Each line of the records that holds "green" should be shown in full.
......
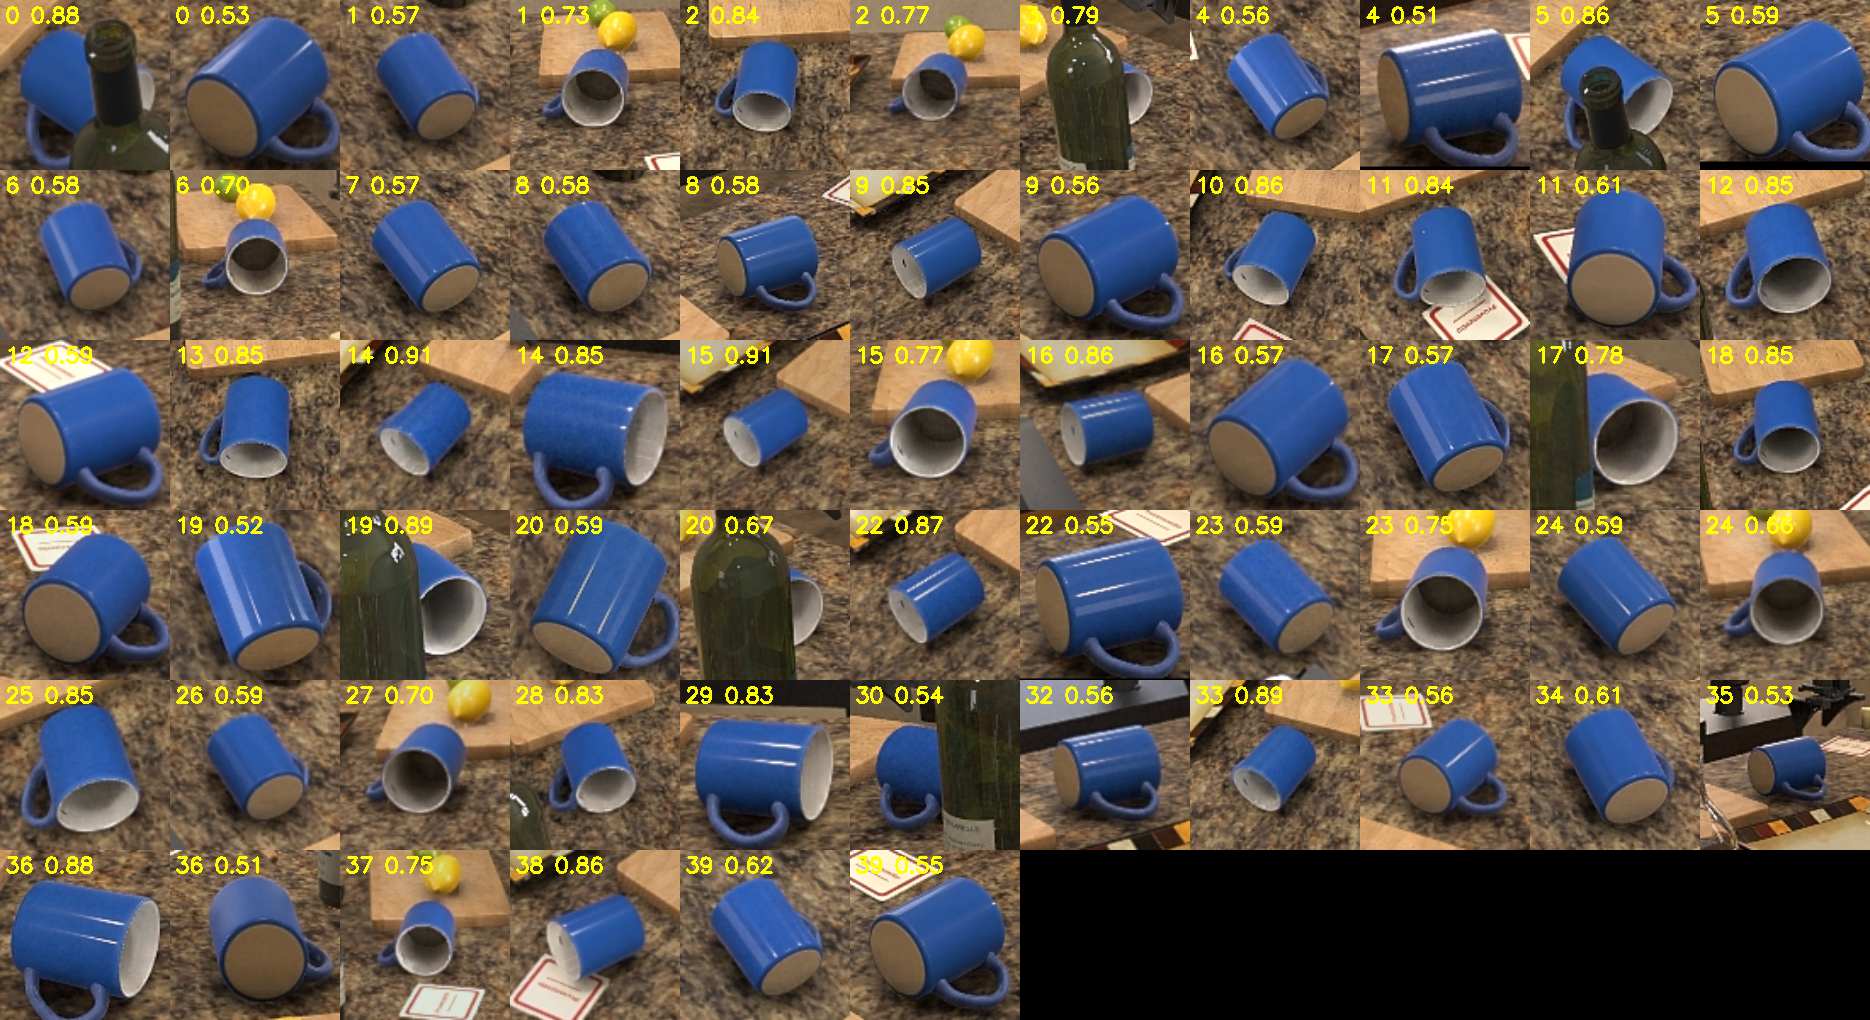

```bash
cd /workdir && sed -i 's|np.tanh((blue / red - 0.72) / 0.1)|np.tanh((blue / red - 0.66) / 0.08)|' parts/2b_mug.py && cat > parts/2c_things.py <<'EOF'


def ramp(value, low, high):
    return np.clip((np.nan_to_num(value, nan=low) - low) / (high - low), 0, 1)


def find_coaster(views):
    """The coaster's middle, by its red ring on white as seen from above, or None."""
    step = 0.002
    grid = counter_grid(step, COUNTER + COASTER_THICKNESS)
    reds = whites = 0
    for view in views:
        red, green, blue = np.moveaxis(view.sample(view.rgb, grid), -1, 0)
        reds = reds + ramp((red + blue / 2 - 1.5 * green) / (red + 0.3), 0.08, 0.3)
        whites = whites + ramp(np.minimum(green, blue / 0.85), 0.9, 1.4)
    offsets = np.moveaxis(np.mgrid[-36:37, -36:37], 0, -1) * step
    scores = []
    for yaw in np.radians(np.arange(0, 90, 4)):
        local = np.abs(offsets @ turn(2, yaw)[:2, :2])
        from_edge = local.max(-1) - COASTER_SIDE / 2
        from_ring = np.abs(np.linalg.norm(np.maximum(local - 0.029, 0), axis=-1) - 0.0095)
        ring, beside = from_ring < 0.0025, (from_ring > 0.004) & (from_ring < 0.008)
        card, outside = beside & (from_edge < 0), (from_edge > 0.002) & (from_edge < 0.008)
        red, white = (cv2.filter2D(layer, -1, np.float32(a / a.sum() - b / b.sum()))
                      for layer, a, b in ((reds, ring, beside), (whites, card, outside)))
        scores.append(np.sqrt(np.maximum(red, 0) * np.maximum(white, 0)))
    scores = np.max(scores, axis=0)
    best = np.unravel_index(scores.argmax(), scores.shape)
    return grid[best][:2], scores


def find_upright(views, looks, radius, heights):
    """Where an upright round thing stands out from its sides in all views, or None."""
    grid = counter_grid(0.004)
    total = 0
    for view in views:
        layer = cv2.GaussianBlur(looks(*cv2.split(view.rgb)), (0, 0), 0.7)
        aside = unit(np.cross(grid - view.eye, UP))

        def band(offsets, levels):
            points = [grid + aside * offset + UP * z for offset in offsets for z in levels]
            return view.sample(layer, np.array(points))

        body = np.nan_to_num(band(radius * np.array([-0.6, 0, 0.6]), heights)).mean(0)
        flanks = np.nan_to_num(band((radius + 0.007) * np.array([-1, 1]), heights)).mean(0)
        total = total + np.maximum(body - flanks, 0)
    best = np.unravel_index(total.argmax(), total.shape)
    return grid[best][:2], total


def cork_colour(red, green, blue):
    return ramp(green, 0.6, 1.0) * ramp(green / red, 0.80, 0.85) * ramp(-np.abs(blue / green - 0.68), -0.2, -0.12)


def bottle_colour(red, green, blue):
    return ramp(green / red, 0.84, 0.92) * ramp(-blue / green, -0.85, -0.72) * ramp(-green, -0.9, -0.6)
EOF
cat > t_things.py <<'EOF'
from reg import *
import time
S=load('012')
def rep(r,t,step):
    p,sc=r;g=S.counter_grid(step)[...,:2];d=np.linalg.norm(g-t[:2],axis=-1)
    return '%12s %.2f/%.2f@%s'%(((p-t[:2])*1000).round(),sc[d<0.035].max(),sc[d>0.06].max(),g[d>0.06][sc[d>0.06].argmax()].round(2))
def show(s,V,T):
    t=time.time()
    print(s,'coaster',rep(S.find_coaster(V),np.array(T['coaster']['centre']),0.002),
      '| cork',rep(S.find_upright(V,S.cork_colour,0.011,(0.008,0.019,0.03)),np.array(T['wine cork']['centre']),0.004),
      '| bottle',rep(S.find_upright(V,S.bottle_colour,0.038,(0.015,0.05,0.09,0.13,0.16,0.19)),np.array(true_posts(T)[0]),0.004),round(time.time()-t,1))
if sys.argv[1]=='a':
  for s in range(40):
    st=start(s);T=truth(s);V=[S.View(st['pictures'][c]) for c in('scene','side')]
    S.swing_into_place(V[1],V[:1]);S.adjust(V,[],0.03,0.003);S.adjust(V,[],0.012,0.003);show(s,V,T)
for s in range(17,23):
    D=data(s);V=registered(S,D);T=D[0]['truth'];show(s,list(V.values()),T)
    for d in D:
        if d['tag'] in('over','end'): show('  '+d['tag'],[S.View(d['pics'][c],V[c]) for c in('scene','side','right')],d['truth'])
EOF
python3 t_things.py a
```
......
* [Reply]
        red, green, blue = np.moveaxis(view.sample(view.rgb, grid), -1, 0)
        reds = reds + ramp((red + blue / 2 - 1.5 * green) / (red + 0.3), 0.08, 0.3)
        whites = whites + ramp(np.minimum(green, blue / 0.85), 0.9, 1.4)
def cork_colour(red, green, blue):
    return ramp(green, 0.6, 1.0) * ramp(green / red, 0.80, 0.85) * ramp(-np.abs(blue / green - 0.68), -0.2, -0.12)
def bottle_colour(red, green, blue):
    return ramp(green / red, 0.84, 0.92) * ramp(-blue / green, -0.85, -0.72) * ramp(-green, -0.9, -0.6)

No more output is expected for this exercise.